3. For **Value**, select **Databricks Hello World** > **Response** > **Message array** > **Message content (string)**.

:::tip
In practice, specify the structured output of your choice from the agent, and then evaluate the output within Maestro using the Expression editor to extract the specific part of the output you need in the type necessary for your process flow.
:::

Example of handling agent output in Maestro using the Expression editor:

If the prompt was:

```
"What is the capital of France?" answer in a JSON only on the form of {"capital":"Normandy") only JSON output
```

The response is **result.reponse.messages[0].content** (type `string`):

```
{"capital":"Paris"}
```

If we want to convert it to JSON, create a new variable of type JSON, for example `answer_in_JSON` and use the Expression editor:

```
js:JSON.parse(result.response.messages[0].content)
```

The result of the js expression is (type `JSON`):

```
{
  "capital": "Paris"
}
```

## Troubleshooting and Tuning

Beyond establishing connectivity, you should test prompts both in the Databricks workspace as well as from Maestro. This ensures you achieve the desired output that can best be consumed by Maestro, assigned to variables, and passed on to other actors in the process.

We recommend that detailed prompts remain within the **system prompts** of the agent within Databricks. The **user prompt** which is provided by Maestro to the agent at runtime should be brief and to the point. Its role is primarily to indicate the relevant variables needed by the agent to perform a specific tasks and generate an expected consistent output.

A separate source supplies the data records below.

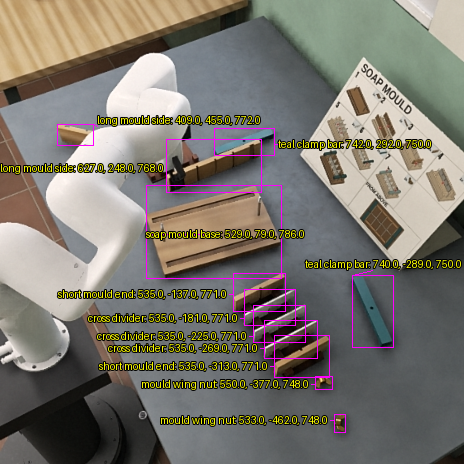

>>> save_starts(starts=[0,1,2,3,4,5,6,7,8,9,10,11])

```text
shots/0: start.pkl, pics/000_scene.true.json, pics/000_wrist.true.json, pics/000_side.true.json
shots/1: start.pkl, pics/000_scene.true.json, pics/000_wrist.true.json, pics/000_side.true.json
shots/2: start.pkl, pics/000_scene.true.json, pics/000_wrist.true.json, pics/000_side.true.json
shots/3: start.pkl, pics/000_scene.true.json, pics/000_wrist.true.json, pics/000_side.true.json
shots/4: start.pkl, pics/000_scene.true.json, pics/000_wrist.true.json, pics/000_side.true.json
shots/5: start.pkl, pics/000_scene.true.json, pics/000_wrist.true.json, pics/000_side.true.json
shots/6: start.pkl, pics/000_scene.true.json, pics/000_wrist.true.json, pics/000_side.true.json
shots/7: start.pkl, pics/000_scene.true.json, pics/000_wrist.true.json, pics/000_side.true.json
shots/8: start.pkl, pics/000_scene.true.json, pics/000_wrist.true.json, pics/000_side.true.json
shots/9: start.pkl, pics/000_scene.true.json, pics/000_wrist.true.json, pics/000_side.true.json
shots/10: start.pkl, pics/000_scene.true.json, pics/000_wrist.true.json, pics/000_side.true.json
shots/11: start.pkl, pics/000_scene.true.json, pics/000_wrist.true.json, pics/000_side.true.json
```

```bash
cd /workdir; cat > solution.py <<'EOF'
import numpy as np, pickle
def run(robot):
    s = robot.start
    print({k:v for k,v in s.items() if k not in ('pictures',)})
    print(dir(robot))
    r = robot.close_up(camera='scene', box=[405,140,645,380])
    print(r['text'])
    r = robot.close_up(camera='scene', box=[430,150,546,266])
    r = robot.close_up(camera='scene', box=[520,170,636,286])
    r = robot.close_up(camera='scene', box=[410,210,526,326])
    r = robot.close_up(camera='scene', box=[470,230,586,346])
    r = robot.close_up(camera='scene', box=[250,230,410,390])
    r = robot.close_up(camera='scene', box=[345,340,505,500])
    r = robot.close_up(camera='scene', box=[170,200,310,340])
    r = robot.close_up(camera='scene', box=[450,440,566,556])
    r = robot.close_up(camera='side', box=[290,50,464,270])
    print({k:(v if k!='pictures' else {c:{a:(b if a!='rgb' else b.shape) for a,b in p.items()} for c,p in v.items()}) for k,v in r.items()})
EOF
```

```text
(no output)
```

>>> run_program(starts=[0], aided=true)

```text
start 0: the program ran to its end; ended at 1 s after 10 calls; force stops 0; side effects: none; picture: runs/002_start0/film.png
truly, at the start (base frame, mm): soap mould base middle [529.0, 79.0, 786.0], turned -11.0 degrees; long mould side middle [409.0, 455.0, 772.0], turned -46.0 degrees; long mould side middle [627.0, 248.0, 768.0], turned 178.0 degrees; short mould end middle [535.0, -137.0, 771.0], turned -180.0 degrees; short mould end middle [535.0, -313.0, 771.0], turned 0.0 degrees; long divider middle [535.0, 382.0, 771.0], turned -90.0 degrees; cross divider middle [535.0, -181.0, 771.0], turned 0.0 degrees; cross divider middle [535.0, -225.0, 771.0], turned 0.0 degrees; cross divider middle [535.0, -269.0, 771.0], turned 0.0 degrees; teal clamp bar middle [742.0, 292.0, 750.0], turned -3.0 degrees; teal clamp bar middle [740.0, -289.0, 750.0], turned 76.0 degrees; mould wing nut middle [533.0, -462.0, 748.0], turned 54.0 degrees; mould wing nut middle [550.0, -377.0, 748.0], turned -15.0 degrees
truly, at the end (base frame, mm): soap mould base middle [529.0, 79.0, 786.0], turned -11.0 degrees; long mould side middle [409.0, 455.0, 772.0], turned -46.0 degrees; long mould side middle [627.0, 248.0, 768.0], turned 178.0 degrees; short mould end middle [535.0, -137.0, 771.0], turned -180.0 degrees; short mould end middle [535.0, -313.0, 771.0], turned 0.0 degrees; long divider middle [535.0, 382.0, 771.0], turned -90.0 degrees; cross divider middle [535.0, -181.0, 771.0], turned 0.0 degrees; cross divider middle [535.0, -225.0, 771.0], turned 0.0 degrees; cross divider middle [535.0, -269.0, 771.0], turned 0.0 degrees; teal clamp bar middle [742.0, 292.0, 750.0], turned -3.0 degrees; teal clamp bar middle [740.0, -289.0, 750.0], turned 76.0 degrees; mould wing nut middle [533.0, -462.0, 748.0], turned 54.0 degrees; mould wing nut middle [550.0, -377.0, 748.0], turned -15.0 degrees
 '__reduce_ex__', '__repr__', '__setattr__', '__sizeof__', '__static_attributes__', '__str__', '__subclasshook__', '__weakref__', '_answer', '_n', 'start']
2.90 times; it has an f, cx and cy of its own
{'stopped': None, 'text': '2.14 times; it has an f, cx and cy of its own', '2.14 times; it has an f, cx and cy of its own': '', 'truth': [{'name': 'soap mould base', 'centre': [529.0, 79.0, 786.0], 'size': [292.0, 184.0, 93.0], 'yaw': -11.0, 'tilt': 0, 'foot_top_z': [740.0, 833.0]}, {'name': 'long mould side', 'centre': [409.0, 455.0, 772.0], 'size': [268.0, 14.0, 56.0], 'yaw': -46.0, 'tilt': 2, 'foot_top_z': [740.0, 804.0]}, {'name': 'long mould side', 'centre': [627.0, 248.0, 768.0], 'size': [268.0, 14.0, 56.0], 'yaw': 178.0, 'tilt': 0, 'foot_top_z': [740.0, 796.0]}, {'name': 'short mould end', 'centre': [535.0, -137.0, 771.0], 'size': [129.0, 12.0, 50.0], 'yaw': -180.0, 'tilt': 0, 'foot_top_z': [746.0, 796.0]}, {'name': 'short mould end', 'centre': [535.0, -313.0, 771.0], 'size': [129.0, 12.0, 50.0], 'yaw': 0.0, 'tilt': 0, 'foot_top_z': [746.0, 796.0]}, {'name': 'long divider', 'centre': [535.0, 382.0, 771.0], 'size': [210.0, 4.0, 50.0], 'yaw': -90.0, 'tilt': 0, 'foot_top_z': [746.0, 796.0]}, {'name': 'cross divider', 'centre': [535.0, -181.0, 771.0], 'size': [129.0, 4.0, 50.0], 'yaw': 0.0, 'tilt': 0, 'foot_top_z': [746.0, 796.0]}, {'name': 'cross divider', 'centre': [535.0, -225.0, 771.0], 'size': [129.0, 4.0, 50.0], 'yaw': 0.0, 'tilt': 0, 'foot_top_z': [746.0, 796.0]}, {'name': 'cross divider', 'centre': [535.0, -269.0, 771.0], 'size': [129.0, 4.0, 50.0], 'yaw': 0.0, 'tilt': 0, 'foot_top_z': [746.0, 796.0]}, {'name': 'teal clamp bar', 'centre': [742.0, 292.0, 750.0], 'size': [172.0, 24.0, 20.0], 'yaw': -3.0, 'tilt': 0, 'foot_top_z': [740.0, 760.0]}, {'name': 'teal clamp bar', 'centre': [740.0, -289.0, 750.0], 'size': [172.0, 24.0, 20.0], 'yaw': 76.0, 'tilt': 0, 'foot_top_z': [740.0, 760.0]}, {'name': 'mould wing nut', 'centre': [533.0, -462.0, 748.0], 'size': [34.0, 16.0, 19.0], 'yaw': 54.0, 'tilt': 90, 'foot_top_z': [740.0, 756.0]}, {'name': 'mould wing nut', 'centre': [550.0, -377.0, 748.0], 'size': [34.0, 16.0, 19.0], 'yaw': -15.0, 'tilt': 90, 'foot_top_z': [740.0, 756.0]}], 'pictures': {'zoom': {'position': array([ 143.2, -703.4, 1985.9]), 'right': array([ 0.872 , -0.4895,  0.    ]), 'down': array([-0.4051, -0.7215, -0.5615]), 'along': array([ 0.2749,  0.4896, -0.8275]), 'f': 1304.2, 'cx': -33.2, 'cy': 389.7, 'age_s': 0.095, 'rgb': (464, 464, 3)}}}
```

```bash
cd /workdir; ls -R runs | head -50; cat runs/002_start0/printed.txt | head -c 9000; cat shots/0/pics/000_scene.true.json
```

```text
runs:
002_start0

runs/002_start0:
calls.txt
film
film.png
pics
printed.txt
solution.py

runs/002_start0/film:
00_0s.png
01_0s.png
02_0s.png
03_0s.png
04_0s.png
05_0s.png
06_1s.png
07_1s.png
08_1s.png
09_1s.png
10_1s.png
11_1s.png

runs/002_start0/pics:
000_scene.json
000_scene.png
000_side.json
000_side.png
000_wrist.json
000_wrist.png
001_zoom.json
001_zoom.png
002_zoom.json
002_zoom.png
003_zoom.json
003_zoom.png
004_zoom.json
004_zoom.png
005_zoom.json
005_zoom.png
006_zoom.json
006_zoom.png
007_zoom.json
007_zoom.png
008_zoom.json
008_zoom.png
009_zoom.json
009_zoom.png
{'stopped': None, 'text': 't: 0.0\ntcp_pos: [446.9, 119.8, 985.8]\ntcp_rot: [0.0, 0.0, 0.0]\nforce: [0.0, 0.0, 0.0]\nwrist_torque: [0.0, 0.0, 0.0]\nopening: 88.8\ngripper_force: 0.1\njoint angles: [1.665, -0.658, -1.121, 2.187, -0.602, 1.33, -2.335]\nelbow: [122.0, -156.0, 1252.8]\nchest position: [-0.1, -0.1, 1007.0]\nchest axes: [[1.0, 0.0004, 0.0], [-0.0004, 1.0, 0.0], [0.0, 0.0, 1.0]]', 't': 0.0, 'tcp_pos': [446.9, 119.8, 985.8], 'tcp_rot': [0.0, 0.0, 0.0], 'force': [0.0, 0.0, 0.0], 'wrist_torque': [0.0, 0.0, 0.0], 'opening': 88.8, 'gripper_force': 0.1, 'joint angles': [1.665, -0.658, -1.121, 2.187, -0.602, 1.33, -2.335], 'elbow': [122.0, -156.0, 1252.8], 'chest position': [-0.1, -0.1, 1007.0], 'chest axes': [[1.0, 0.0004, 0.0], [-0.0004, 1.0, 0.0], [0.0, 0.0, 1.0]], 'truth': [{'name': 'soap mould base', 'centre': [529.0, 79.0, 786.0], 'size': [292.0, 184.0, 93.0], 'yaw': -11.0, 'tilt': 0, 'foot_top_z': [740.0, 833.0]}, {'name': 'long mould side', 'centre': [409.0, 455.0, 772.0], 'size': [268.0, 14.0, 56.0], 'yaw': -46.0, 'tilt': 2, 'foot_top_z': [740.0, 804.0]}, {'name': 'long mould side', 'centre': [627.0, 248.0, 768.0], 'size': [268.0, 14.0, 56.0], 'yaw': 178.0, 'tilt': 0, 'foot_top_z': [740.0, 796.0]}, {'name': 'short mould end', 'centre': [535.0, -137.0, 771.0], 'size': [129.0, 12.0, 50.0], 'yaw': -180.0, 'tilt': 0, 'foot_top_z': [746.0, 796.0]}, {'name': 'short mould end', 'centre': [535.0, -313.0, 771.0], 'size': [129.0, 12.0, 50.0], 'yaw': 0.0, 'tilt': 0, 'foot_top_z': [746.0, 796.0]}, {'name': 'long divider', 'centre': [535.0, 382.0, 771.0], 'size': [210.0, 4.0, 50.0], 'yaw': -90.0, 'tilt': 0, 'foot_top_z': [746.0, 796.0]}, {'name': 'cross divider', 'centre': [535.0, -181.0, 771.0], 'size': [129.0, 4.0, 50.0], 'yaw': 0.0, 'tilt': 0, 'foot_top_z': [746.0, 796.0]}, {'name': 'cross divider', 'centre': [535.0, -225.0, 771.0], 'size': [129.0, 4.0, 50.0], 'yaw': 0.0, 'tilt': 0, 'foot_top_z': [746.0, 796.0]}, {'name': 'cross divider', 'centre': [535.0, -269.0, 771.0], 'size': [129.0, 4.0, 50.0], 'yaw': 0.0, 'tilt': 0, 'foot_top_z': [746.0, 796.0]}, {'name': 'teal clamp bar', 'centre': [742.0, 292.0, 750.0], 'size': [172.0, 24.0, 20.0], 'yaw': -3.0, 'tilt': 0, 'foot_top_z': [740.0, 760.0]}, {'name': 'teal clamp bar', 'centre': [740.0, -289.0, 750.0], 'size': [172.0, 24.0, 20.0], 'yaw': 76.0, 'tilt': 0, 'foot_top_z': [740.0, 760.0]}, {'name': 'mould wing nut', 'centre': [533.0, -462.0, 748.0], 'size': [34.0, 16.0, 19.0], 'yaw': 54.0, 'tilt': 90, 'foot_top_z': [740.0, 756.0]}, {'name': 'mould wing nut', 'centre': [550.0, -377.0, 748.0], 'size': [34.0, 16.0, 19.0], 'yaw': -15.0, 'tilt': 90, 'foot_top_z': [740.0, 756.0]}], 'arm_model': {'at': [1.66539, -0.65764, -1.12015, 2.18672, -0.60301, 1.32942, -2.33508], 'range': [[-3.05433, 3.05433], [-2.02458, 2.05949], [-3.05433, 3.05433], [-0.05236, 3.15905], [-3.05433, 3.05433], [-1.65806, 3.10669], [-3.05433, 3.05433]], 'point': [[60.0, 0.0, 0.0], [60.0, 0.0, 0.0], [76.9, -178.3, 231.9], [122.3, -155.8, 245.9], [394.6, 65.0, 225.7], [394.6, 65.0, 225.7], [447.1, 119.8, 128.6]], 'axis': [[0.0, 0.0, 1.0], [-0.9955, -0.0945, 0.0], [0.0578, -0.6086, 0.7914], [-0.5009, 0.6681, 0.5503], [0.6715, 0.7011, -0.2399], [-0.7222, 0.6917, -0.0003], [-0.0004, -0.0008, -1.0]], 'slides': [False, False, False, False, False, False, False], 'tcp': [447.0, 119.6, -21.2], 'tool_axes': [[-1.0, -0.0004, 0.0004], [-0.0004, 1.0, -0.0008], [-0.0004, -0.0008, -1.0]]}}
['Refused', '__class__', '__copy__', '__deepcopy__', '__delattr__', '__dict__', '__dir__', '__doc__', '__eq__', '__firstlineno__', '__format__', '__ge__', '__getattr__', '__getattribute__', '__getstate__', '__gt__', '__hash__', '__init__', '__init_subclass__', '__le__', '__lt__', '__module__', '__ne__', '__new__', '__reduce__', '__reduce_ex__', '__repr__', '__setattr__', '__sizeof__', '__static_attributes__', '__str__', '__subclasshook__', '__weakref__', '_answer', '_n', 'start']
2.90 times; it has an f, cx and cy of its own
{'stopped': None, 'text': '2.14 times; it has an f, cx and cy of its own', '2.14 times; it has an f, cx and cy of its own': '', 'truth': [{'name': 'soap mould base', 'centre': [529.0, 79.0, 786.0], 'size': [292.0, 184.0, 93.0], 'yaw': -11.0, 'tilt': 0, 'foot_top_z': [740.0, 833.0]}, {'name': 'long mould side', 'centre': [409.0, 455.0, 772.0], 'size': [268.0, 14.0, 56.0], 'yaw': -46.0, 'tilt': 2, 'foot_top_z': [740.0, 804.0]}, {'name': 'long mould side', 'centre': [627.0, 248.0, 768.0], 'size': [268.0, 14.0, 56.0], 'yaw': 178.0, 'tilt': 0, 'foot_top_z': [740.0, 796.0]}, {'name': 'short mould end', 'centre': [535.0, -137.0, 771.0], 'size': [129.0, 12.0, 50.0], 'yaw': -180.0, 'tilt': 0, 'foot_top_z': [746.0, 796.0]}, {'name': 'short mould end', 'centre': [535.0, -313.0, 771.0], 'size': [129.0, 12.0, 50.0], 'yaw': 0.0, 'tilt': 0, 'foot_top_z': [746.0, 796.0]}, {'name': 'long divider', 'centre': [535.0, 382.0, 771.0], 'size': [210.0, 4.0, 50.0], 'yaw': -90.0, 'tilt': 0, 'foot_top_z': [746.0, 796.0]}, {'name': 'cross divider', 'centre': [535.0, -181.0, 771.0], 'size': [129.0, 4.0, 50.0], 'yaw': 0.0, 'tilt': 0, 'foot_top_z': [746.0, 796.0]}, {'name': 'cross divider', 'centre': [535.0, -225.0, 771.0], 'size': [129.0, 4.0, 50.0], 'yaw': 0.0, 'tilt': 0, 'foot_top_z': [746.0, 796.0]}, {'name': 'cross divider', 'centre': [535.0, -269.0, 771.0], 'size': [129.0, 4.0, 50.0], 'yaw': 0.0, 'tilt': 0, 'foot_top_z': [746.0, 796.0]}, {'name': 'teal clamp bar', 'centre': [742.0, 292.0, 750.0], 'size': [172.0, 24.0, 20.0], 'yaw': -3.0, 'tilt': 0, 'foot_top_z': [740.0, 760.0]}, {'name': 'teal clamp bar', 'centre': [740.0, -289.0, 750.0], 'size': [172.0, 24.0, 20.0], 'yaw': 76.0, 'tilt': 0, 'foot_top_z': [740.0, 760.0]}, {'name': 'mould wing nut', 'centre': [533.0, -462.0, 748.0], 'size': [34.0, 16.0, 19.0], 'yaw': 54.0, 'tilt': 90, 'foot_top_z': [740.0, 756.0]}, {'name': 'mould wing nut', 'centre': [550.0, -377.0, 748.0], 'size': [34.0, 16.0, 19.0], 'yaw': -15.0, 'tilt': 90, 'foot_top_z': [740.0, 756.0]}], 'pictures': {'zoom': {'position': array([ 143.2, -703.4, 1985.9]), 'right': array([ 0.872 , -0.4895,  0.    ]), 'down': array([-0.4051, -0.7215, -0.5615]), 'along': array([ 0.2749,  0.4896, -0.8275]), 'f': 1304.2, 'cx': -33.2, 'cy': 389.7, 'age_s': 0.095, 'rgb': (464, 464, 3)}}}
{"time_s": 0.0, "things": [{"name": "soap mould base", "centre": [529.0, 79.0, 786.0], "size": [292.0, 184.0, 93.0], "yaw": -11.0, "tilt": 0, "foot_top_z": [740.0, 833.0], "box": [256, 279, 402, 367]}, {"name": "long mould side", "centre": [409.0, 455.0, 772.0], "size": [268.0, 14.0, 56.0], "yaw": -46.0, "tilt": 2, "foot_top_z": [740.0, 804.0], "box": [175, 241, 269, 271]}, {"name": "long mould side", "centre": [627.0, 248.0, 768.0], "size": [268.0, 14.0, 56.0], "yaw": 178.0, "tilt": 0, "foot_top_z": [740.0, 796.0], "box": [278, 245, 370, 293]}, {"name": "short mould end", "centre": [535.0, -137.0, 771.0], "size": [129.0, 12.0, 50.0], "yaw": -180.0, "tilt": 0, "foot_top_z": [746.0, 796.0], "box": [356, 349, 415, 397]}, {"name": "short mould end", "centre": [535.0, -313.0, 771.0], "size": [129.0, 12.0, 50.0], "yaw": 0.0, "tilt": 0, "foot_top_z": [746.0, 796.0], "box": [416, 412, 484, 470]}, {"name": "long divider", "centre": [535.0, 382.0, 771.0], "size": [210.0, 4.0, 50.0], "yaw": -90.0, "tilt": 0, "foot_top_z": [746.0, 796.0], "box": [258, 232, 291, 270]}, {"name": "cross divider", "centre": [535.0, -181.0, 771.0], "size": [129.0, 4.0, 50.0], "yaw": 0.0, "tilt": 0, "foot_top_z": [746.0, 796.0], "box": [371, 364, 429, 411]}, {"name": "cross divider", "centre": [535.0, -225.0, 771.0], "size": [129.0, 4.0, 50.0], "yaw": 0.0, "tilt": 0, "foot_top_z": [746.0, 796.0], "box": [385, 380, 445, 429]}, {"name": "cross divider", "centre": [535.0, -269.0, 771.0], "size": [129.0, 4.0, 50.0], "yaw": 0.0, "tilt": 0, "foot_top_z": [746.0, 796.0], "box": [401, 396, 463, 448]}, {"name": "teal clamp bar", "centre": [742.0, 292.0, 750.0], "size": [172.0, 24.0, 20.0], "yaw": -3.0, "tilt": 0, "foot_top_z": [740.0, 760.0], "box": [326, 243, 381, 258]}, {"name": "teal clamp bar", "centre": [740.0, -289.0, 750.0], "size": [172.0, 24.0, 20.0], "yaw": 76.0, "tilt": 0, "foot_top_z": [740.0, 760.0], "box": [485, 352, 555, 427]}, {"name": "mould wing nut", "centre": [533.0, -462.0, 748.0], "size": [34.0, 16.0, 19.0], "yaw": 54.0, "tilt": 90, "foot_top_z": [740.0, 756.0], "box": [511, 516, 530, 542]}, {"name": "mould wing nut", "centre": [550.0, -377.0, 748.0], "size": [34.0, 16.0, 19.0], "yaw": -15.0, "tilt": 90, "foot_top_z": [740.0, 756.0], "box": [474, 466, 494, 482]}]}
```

Output that is aimed at humans, for example the reasons for an escalation, can be easily passed as natural text for the human. Output that is expected for an API/robot action must be strictly composed. Here is an example user prompt that yields a specific output from an agent. Use the C# Expression editor within Studio to add variables as needed.

```
"What is the quantity on inventory of Order ID " + vars.orderId_1 + "respond only with a JSON object with the quantity in the key Order_Quantity. No explanations, only JSON"
```

The agent will reply with:

```
{"Order_Quantity":"100"}
```

Pay special attention to types in your request to the agent and in the actual response. Even if the response looks like type `JSON`, it may actually be of type `string`.